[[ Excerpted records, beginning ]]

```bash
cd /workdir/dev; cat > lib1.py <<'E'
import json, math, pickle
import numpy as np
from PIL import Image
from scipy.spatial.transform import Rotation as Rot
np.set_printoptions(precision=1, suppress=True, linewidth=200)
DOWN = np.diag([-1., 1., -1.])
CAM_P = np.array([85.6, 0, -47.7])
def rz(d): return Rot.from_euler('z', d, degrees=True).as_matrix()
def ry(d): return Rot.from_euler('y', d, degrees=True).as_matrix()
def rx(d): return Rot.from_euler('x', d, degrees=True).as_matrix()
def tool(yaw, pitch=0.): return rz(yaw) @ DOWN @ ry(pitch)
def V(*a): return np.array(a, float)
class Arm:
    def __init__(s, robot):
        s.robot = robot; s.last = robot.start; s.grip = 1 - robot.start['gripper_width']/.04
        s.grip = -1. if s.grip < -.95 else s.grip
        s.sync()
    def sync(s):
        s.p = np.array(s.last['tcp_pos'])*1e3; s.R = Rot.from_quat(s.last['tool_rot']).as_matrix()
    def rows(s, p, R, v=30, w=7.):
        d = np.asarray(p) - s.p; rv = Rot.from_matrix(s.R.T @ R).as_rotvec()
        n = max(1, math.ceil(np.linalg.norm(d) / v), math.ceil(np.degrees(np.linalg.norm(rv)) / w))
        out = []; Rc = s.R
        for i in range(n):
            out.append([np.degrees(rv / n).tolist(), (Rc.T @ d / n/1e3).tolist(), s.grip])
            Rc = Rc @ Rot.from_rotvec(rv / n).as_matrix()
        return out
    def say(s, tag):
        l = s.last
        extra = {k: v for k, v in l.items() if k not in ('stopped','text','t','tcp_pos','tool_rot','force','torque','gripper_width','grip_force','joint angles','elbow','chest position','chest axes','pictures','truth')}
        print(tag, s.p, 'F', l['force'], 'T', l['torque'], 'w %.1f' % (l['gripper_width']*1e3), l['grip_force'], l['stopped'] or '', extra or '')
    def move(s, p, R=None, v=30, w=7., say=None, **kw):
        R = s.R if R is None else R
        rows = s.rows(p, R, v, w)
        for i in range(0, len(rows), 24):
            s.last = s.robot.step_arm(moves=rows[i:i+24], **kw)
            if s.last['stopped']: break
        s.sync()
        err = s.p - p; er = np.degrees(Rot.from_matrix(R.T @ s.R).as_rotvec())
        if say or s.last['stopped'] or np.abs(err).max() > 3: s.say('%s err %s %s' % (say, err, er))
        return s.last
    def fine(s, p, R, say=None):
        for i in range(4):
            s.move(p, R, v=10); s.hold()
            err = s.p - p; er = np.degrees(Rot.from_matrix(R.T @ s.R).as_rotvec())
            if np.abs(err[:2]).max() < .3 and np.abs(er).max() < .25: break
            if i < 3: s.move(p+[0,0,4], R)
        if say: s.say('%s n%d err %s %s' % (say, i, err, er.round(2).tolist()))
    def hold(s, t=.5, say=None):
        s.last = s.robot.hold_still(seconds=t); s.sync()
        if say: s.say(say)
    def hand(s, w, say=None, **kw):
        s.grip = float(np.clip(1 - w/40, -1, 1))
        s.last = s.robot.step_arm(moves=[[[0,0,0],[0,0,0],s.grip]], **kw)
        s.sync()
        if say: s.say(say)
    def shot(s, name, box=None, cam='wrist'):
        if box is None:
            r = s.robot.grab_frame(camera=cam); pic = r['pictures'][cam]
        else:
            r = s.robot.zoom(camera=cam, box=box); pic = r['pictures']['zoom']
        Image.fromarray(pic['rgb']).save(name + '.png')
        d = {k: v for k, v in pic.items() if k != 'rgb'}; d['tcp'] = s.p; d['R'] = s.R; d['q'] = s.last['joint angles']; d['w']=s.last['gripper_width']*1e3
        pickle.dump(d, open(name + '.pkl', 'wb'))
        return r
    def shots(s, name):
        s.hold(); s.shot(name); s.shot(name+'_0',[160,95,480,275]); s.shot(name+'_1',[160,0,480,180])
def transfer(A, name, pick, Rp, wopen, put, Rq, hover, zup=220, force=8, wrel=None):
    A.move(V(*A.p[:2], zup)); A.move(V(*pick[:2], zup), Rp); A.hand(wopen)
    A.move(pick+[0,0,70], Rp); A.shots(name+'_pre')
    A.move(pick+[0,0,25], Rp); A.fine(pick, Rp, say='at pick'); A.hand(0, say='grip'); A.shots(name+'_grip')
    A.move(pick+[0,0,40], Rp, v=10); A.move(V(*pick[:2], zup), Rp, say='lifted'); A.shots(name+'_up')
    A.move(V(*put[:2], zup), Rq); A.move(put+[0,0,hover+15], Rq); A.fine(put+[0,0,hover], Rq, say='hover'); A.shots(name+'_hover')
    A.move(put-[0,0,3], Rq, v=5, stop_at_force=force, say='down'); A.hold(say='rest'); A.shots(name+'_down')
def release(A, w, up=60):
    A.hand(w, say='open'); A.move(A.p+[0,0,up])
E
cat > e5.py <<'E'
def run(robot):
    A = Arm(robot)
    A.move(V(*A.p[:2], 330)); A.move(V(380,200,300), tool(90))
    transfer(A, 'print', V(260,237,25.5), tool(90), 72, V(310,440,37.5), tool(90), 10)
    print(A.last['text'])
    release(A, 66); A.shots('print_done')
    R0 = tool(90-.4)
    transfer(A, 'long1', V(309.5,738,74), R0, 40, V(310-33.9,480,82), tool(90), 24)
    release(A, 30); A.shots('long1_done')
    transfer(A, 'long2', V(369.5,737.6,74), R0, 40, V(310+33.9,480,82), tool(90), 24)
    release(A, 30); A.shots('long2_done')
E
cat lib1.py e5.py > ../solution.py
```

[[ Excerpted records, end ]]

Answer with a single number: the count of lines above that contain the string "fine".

3